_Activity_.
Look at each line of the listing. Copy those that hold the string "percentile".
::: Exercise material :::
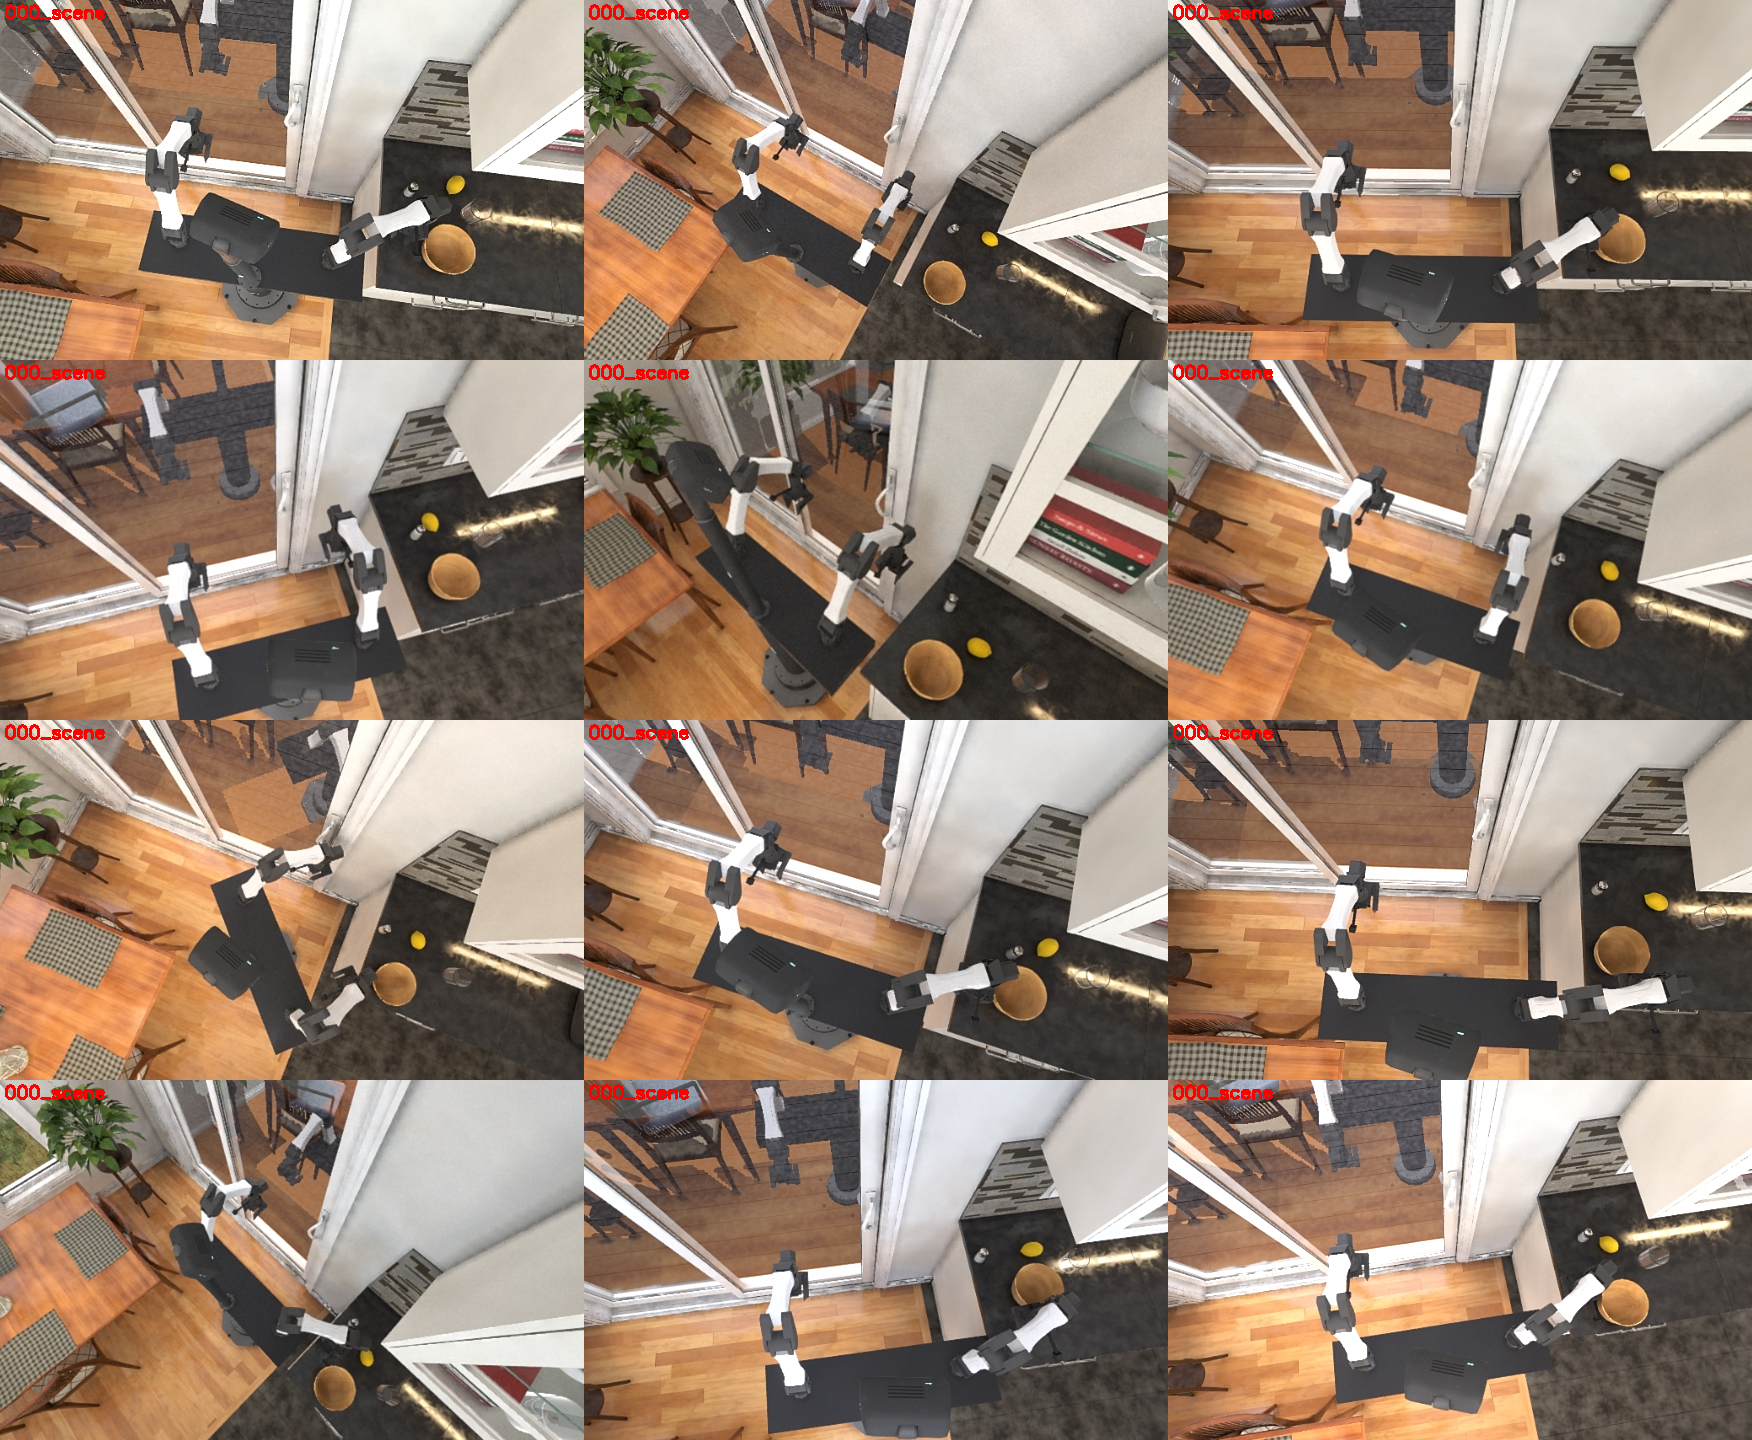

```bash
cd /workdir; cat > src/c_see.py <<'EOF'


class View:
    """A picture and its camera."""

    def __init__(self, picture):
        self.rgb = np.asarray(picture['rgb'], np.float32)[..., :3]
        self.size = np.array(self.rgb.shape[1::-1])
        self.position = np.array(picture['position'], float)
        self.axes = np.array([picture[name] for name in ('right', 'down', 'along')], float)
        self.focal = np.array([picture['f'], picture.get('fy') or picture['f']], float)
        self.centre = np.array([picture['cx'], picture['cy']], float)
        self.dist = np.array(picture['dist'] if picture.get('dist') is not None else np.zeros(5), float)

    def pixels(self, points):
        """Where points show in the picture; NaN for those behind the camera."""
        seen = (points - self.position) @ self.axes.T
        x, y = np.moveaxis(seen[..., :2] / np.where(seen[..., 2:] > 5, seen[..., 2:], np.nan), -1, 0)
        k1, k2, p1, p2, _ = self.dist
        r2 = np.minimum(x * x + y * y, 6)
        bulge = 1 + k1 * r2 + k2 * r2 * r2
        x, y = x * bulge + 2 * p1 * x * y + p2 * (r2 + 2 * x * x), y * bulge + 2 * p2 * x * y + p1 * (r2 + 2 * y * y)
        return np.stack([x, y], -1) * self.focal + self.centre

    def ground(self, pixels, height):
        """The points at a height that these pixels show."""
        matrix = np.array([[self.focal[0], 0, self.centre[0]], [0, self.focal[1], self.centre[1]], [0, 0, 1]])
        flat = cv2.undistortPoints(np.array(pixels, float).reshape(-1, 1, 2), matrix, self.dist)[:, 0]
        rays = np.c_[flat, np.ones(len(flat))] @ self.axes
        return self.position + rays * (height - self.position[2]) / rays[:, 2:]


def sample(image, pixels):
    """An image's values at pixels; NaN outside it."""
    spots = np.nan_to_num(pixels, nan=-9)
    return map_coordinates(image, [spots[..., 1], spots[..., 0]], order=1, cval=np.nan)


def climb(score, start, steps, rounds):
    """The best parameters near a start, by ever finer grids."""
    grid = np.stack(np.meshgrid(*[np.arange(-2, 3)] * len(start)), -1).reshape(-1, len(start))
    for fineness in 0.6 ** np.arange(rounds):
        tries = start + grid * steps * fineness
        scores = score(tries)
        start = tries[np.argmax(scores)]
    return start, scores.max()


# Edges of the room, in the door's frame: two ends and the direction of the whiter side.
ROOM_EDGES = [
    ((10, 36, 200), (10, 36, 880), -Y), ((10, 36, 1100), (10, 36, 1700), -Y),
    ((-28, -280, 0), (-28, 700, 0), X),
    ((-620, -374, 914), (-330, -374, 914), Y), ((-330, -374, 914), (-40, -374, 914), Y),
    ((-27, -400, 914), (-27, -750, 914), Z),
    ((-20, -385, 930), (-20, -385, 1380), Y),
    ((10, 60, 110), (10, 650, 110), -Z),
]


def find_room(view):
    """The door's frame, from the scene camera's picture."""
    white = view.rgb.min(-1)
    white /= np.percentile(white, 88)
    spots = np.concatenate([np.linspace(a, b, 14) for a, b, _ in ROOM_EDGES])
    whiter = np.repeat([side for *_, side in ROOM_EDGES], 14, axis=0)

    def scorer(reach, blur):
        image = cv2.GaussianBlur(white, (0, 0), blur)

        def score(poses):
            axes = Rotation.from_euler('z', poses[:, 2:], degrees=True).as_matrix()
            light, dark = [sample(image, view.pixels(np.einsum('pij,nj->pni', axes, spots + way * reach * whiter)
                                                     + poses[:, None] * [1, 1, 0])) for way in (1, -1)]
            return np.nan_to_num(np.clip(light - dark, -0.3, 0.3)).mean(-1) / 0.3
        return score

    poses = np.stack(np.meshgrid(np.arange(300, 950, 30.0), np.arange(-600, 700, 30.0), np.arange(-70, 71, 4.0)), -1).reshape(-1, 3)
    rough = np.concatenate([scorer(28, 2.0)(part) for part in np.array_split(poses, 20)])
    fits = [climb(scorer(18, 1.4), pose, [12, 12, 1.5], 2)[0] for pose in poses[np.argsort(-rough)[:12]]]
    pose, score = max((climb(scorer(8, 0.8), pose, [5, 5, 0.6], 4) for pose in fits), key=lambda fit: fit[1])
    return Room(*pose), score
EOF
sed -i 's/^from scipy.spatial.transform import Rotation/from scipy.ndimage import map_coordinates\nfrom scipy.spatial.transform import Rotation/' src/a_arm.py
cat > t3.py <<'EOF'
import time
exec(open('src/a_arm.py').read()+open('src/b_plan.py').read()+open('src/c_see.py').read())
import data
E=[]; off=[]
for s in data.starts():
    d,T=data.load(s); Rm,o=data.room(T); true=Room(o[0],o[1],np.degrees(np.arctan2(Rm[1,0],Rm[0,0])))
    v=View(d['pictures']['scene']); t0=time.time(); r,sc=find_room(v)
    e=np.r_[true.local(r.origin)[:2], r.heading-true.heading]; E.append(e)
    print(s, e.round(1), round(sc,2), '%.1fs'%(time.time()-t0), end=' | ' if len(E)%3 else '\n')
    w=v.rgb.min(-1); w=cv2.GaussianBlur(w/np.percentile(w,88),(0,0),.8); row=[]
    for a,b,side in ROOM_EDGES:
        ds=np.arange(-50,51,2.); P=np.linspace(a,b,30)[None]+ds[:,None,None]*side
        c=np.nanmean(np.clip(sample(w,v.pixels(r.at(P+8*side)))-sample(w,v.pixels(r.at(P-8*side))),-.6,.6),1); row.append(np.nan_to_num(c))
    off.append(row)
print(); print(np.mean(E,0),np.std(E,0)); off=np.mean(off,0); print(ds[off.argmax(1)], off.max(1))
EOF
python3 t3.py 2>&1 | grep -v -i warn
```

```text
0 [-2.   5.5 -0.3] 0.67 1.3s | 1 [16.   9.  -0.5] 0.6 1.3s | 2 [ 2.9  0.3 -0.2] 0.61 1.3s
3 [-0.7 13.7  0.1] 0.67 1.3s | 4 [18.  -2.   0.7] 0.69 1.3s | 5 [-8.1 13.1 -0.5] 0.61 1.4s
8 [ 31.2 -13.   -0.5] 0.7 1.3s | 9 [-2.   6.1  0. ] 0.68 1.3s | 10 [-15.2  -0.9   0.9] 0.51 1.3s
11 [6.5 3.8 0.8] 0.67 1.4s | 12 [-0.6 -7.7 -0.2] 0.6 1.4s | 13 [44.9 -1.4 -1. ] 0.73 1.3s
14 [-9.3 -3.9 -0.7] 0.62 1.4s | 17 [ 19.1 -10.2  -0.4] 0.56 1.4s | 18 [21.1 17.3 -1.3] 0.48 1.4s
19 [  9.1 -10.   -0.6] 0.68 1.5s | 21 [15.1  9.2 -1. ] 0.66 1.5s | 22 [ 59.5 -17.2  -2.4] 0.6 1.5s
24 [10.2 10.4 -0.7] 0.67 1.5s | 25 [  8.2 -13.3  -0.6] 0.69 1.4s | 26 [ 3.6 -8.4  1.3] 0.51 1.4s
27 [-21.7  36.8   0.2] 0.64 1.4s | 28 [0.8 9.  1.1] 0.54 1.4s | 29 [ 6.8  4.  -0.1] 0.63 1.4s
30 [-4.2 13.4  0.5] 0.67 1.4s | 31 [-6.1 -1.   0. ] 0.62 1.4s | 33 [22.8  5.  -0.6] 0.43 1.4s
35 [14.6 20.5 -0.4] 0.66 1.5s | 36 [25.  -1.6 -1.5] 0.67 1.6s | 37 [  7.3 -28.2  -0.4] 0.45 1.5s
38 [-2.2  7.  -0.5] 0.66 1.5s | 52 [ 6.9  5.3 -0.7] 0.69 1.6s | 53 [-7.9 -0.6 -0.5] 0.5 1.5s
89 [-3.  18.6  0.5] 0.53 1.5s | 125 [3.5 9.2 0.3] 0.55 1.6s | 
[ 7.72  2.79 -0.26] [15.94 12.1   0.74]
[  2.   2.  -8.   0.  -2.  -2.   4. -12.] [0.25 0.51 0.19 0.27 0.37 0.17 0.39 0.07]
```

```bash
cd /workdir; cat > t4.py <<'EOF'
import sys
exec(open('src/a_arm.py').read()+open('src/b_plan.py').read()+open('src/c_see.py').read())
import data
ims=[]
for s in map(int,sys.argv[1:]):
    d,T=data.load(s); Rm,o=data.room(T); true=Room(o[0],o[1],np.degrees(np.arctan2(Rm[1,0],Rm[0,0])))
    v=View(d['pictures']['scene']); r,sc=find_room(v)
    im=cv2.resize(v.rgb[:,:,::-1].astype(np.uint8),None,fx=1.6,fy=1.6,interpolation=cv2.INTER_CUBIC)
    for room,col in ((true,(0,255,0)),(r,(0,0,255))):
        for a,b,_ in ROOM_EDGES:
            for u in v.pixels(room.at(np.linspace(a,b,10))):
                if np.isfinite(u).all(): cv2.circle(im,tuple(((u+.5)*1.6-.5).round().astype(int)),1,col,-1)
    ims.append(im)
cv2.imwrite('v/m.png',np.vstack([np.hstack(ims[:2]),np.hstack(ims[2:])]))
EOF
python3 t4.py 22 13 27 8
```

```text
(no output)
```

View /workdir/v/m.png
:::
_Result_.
    white /= np.percentile(white, 88)
    w=v.rgb.min(-1); w=cv2.GaussianBlur(w/np.percentile(w,88),(0,0),.8); row=[]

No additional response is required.